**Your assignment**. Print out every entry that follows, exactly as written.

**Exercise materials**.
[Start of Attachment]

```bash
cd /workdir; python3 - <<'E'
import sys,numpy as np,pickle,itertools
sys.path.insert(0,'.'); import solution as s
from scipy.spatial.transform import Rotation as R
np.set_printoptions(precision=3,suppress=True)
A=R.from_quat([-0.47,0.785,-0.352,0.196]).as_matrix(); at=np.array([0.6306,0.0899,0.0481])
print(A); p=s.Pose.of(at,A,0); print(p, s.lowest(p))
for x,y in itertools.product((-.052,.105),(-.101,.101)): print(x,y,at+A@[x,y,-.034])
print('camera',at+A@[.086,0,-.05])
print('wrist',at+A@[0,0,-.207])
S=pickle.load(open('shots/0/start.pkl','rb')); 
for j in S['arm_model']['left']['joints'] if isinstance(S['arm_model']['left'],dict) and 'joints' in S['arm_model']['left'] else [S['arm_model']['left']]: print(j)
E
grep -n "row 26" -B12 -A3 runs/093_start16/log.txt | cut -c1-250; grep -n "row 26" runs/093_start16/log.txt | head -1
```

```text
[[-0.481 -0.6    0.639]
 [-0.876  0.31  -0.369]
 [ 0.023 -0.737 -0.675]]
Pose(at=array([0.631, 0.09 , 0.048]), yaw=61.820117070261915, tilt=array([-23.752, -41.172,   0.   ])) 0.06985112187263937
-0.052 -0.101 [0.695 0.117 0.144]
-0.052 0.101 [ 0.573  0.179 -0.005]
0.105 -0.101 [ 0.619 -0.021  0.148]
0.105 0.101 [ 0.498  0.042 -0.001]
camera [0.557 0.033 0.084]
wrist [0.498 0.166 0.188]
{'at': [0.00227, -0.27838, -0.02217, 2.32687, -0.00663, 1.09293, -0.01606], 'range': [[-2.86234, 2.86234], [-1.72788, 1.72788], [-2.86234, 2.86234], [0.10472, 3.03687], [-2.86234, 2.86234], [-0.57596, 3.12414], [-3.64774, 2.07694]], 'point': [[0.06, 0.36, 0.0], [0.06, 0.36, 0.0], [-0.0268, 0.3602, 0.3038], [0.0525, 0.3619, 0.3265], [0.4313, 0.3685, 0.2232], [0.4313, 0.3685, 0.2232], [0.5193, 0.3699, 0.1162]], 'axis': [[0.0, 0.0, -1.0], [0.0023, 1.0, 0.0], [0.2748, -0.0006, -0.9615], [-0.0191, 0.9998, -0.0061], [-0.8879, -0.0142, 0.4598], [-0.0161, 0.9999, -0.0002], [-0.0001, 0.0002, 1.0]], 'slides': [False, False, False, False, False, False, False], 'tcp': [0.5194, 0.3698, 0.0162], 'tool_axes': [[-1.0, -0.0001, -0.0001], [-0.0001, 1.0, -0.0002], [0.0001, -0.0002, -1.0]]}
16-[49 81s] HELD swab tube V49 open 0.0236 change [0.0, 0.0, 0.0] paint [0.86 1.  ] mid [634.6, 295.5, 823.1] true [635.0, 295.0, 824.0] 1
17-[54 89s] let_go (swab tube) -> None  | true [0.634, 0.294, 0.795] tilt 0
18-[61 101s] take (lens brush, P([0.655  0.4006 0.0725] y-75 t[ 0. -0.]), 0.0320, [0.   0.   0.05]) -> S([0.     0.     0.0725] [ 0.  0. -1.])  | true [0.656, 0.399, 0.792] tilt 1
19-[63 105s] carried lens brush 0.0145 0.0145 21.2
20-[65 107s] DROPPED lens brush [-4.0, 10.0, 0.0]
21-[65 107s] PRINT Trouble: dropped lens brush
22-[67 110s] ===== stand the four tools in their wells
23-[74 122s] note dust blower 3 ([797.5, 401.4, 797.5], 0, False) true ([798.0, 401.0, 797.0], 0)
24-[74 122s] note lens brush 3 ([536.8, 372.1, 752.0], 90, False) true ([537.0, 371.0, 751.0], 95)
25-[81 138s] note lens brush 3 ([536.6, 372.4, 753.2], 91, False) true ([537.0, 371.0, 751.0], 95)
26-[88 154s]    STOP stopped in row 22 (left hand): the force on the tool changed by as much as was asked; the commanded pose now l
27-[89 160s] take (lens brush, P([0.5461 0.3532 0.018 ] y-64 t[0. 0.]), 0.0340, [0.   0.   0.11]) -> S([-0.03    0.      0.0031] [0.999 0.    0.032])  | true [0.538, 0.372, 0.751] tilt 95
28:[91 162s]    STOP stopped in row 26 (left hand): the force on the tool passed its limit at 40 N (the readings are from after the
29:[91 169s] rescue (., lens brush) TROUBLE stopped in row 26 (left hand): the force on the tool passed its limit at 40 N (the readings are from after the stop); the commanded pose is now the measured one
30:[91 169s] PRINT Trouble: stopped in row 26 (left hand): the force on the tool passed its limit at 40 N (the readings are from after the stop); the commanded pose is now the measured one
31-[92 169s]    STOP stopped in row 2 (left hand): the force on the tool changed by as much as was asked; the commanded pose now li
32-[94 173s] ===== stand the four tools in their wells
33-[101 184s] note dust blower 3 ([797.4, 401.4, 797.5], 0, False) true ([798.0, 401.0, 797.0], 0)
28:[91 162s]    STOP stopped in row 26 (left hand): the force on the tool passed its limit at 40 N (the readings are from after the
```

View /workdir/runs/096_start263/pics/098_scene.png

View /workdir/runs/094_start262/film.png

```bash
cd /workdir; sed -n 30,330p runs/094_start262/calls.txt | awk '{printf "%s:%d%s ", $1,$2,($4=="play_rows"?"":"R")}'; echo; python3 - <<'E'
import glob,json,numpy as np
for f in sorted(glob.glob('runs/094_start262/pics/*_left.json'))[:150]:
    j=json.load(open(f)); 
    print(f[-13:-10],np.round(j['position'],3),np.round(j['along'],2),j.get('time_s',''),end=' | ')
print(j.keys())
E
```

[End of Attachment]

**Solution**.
```bash
cd /workdir; python3 - <<'E'
import sys,numpy as np,pickle,itertools
sys.path.insert(0,'.'); import solution as s
from scipy.spatial.transform import Rotation as R
np.set_printoptions(precision=3,suppress=True)
A=R.from_quat([-0.47,0.785,-0.352,0.196]).as_matrix(); at=np.array([0.6306,0.0899,0.0481])
print(A); p=s.Pose.of(at,A,0); print(p, s.lowest(p))
for x,y in itertools.product((-.052,.105),(-.101,.101)): print(x,y,at+A@[x,y,-.034])
print('camera',at+A@[.086,0,-.05])
print('wrist',at+A@[0,0,-.207])
S=pickle.load(open('shots/0/start.pkl','rb')); 
for j in S['arm_model']['left']['joints'] if isinstance(S['arm_model']['left'],dict) and 'joints' in S['arm_model']['left'] else [S['arm_model']['left']]: print(j)
E
grep -n "row 26" -B12 -A3 runs/093_start16/log.txt | cut -c1-250; grep -n "row 26" runs/093_start16/log.txt | head -1
```

```text
[[-0.481 -0.6    0.639]
 [-0.876  0.31  -0.369]
 [ 0.023 -0.737 -0.675]]
Pose(at=array([0.631, 0.09 , 0.048]), yaw=61.820117070261915, tilt=array([-23.752, -41.172,   0.   ])) 0.06985112187263937
-0.052 -0.101 [0.695 0.117 0.144]
-0.052 0.101 [ 0.573  0.179 -0.005]
0.105 -0.101 [ 0.619 -0.021  0.148]
0.105 0.101 [ 0.498  0.042 -0.001]
camera [0.557 0.033 0.084]
wrist [0.498 0.166 0.188]
{'at': [0.00227, -0.27838, -0.02217, 2.32687, -0.00663, 1.09293, -0.01606], 'range': [[-2.86234, 2.86234], [-1.72788, 1.72788], [-2.86234, 2.86234], [0.10472, 3.03687], [-2.86234, 2.86234], [-0.57596, 3.12414], [-3.64774, 2.07694]], 'point': [[0.06, 0.36, 0.0], [0.06, 0.36, 0.0], [-0.0268, 0.3602, 0.3038], [0.0525, 0.3619, 0.3265], [0.4313, 0.3685, 0.2232], [0.4313, 0.3685, 0.2232], [0.5193, 0.3699, 0.1162]], 'axis': [[0.0, 0.0, -1.0], [0.0023, 1.0, 0.0], [0.2748, -0.0006, -0.9615], [-0.0191, 0.9998, -0.0061], [-0.8879, -0.0142, 0.4598], [-0.0161, 0.9999, -0.0002], [-0.0001, 0.0002, 1.0]], 'slides': [False, False, False, False, False, False, False], 'tcp': [0.5194, 0.3698, 0.0162], 'tool_axes': [[-1.0, -0.0001, -0.0001], [-0.0001, 1.0, -0.0002], [0.0001, -0.0002, -1.0]]}
16-[49 81s] HELD swab tube V49 open 0.0236 change [0.0, 0.0, 0.0] paint [0.86 1.  ] mid [634.6, 295.5, 823.1] true [635.0, 295.0, 824.0] 1
17-[54 89s] let_go (swab tube) -> None  | true [0.634, 0.294, 0.795] tilt 0
18-[61 101s] take (lens brush, P([0.655  0.4006 0.0725] y-75 t[ 0. -0.]), 0.0320, [0.   0.   0.05]) -> S([0.     0.     0.0725] [ 0.  0. -1.])  | true [0.656, 0.399, 0.792] tilt 1
19-[63 105s] carried lens brush 0.0145 0.0145 21.2
20-[65 107s] DROPPED lens brush [-4.0, 10.0, 0.0]
21-[65 107s] PRINT Trouble: dropped lens brush
22-[67 110s] ===== stand the four tools in their wells
23-[74 122s] note dust blower 3 ([797.5, 401.4, 797.5], 0, False) true ([798.0, 401.0, 797.0], 0)
24-[74 122s] note lens brush 3 ([536.8, 372.1, 752.0], 90, False) true ([537.0, 371.0, 751.0], 95)
25-[81 138s] note lens brush 3 ([536.6, 372.4, 753.2], 91, False) true ([537.0, 371.0, 751.0], 95)
26-[88 154s]    STOP stopped in row 22 (left hand): the force on the tool changed by as much as was asked; the commanded pose now l
27-[89 160s] take (lens brush, P([0.5461 0.3532 0.018 ] y-64 t[0. 0.]), 0.0340, [0.   0.   0.11]) -> S([-0.03    0.      0.0031] [0.999 0.    0.032])  | true [0.538, 0.372, 0.751] tilt 95
28:[91 162s]    STOP stopped in row 26 (left hand): the force on the tool passed its limit at 40 N (the readings are from after the
29:[91 169s] rescue (., lens brush) TROUBLE stopped in row 26 (left hand): the force on the tool passed its limit at 40 N (the readings are from after the stop); the commanded pose is now the measured one
30:[91 169s] PRINT Trouble: stopped in row 26 (left hand): the force on the tool passed its limit at 40 N (the readings are from after the stop); the commanded pose is now the measured one
31-[92 169s]    STOP stopped in row 2 (left hand): the force on the tool changed by as much as was asked; the commanded pose now li
32-[94 173s] ===== stand the four tools in their wells
33-[101 184s] note dust blower 3 ([797.4, 401.4, 797.5], 0, False) true ([798.0, 401.0, 797.0], 0)
28:[91 162s]    STOP stopped in row 26 (left hand): the force on the tool passed its limit at 40 N (the readings are from after the
```

View /workdir/runs/096_start263/pics/098_scene.png

View /workdir/runs/094_start262/film.png

```bash
cd /workdir; sed -n 30,330p runs/094_start262/calls.txt | awk '{printf "%s:%d%s ", $1,$2,($4=="play_rows"?"":"R")}'; echo; python3 - <<'E'
import glob,json,numpy as np
for f in sorted(glob.glob('runs/094_start262/pics/*_left.json'))[:150]:
    j=json.load(open(f)); 
    print(f[-13:-10],np.round(j['position'],3),np.round(j['along'],2),j.get('time_s',''),end=' | ')
print(j.keys())
E
```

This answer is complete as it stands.